Ia menyipitkan mata. "Tidak nyaman kenapa?" Ia menatapku sebentar, terus menggendongku menuju kamar, mendudukkanku dengan hati-hati ke kursi roda. Tanganku menggerakkan roda ke arah meja rias, mengambil sisir. Dari cermin, kulihat Om Satria duduk di bibir ranjang memperhatikanku dengan wajah heran.
"Aku gak nyaman. Masa tiap hari aku harus bergantung sama Om terus. Mau pipis minta bantuin Om, mau makan diambilin Om, mau ngapain aja butuh Om."
Kami bertatapan lewat cermin. Aku menghela napas. Ini saatnya mengatakan pada Om Satria bahwa aku butuh seseorang untuk membantu keperluanku.
"Lalu kamu inginnya bagaimana? Kamu butuh saya karena tidak bisa melakukan semuanya sendiri."
"Maka itu." Aku membalik kursi roda menghadapnya. Ia menatapku semakin penasaran saja. "Apa Om gak bisa bayar orang buat ngerawat aku? Yang cewek, jadi aku gak merasa risih, Om."
Setelah heing yang panjang membuatku berpikir ia bakal marah, akhirnya ia berkata dengan tatapan menerawang.
"Dulu, saya punya pembantu. Saya percaya padanya, tapi ternyata dia tidak bisa dipercaya. Dia ambil 70 an juta uang saya, sudah dilaporkan polisi, tapi belum ketemu juga. Orang itu tidak pernah ditemukan bagai ditelan bumi."
Aku menelan ludah. Dari ceritanya dapat kusimpulkan ia tak mungkin mengabulkan keinginanku. Aku menelan ludah dengan susah payah dan menarik napas panjang.
"Jadi, Om gak bakal kabulin permintaanku?" tanyaku lirih walau sudah tahu jawabannya. Mataku memanas dan tenggorokanku tercekat, aku bertahan untuk tak mengumpat atau menangis.
"Sebab saya menikahi kamu, agar saya bisa mengurus kamu tanpa takut dosa. Paham, Nina?"
Aku sangat paham. Tapi bukan karena itu ia menikahiku.
"Aku tahu bukan karena itu Om nikahin aku, tapi agar aku diharamkan nikah sama Zaki." Bantahku. "Benar, kan?" Karena keegoisannya, aku dan Zaki jadi gak bisa nikah. Sungguh jahat.
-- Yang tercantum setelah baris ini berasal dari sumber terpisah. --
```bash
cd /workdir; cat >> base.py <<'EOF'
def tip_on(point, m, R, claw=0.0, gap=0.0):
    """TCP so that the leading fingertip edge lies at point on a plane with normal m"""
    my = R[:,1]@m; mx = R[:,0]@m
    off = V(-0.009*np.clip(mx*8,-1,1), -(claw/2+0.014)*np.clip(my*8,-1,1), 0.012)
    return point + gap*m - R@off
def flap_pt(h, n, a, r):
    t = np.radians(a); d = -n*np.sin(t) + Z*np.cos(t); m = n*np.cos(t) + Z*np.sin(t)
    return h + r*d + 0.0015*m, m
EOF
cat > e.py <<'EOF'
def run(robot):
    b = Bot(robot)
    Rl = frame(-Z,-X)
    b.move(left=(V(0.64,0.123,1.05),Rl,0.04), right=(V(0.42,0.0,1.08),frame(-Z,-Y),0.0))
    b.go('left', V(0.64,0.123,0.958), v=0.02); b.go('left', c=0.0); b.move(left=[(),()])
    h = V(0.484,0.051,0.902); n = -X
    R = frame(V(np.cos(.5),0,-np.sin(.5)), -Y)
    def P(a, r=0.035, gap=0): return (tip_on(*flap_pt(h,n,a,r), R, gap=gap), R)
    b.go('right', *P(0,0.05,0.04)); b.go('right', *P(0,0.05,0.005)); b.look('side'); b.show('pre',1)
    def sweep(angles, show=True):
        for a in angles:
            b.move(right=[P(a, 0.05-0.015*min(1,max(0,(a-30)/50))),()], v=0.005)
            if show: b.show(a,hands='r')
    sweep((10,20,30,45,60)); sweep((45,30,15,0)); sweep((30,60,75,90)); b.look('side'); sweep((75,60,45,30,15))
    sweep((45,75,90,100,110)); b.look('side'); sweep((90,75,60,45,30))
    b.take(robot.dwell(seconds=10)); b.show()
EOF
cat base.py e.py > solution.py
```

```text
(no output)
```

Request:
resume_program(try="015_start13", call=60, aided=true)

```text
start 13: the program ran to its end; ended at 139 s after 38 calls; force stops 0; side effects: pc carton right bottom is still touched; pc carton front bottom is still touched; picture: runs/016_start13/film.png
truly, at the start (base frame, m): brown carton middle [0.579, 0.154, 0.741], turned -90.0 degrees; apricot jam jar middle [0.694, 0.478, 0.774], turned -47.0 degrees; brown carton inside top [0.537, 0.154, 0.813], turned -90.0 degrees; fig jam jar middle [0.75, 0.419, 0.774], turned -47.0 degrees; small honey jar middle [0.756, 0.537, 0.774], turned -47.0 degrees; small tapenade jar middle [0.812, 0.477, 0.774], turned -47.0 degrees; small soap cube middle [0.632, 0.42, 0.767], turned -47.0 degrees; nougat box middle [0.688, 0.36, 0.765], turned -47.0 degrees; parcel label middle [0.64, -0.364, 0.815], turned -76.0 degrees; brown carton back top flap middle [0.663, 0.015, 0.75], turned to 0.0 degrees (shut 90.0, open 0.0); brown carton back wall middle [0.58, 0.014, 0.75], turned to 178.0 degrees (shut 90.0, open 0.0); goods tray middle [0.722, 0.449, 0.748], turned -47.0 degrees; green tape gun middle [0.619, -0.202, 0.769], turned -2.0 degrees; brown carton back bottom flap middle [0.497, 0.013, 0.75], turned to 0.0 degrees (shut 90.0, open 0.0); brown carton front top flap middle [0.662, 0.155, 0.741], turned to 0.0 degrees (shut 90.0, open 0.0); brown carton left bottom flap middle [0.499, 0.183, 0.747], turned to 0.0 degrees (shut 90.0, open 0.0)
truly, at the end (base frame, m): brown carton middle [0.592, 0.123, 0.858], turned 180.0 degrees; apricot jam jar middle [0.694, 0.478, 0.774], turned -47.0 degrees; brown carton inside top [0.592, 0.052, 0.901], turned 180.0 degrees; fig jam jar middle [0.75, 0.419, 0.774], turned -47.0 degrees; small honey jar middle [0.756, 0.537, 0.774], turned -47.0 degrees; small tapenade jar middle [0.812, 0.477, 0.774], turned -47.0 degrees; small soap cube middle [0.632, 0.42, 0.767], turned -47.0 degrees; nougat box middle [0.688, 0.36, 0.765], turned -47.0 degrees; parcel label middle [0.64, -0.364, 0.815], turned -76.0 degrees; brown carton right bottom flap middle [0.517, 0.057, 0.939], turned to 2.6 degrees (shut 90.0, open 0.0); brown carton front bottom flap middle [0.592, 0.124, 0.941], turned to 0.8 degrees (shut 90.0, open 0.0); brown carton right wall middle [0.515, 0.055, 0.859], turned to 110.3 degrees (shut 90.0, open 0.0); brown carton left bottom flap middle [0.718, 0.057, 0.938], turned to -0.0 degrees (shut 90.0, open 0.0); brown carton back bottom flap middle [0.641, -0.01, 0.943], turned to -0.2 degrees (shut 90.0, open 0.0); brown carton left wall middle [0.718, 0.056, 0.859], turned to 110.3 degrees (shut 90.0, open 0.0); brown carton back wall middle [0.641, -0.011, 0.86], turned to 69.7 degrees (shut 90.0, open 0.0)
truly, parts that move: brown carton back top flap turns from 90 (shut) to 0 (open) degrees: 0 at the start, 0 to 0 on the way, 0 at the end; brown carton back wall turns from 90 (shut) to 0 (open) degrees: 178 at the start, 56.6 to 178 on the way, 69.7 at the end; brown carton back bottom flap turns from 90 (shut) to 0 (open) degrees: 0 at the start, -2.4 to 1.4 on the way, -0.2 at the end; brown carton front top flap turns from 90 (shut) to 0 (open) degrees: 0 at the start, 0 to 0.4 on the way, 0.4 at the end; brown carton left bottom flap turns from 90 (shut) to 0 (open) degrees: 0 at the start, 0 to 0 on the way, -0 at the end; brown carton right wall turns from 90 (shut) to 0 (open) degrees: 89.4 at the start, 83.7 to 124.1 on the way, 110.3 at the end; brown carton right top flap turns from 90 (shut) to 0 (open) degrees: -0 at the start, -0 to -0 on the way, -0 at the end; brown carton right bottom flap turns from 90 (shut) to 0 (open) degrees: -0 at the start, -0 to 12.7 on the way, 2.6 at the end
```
Plok plok plok. Ia bertepuk tangan sambil tersenyum penuh ejekan. "Hebaat, seperti peramal, kamu, Nina. Benar-benar hebat." Jari telunjuknya terkacung di udara. Aku membuang napas kuat. Om Satria menggelengkan kepala lalu keluar kamar. Tak lama, lelaki tinggi menyebalkan itu kembali membawa nampan berisi piring, segelas s**u besar dan segelas air putih. Diletakkannya di meja.
"Saya pergi dulu," ucapnya datar.
Aku mengangguk. Ia tersenyum mencemooh lalu menggelengkan kepala, tatapannya sinis. "Kamu seperti peramal."
Aku menuding dadaku, tapi Om Satria tak melihatnya karena ia keburu membalikkan badannya dan keluar dari kamar. Kenapa ia terlihat sangat kesal? Kan ia sendiri yang waktu itu membenarkan ucapanku bahwa niatnya menikahiku agar aku tak dibolehkan menikah dengan Zaki. Aneh sekali.